Our long breakout recommendations tend to have strong earnings outlooks and are near new-52 week, or all-time highs; they are most suitable for aggressive investors seeking ideal entry points into leading stocks, especially during bull markets, asserts Leo Fasciocco, editor of Ticker Tape Digest.

GrubHub (GRUB), based in Chicago, provides an online service for restaurant pick-up and delivery. Annual revenues are $683 million.

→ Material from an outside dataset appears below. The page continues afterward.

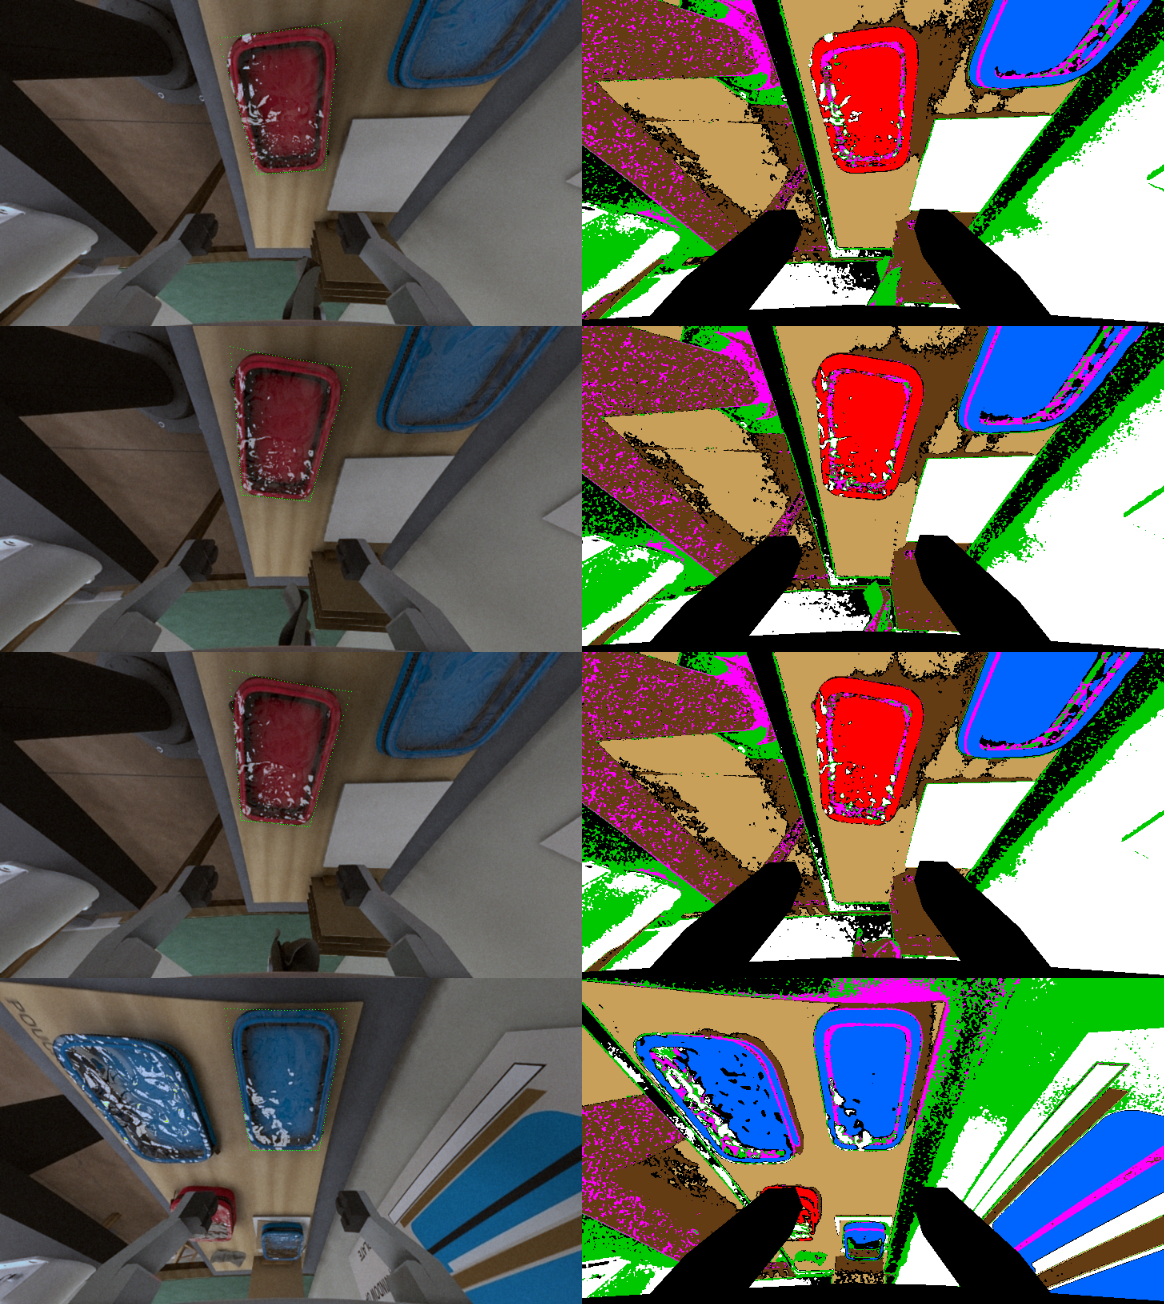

Its products include Grubhub and Seamless Mobile Applications and Mobile Website, Grubhub and Seamless Websites, Corporate Program, Delivery, Allmenus and MenuPages, Grubhub for Restaurants, and Restaurant Websites.

 The company connected more than 50,000 local restaurants with diners in more than 1,100 cities in the U.S.. In certain markets, the Company also provides delivery services to restaurants on its platform that do not have their own delivery operations.

Quarterly earnings will be strong. Analysts expect a 54% spurt in net to 40 cents a share from 26 cents the year before. The highest estimate on the Street is at 46 cents a share.

The company topped the consensus estimate the past three quarters by 16 cents a share, 6 cents and 4 cents. Profits for the third quarter are expected to be up 25% to 36 cents a share from 28 cents the year before.

For the full year, analysts are forecasting a 42% surge in GRUB's net to $1.70 a share from $1.20 the year before. Going out to 2019, the Street predicts a 26% increase in profits to $2.15 a share from the anticiapted $1.70 this year.

The stock's 12-month performance chart shows the shares up 160% versus a 15% gain for the stock market.The stock has broken out from a 14-week, cup-and-handle base.

The move carries the stock close to a new all-time high. We are targeting GRUB for a move to $140 off of this breakout. A protective stop can be placed near $106.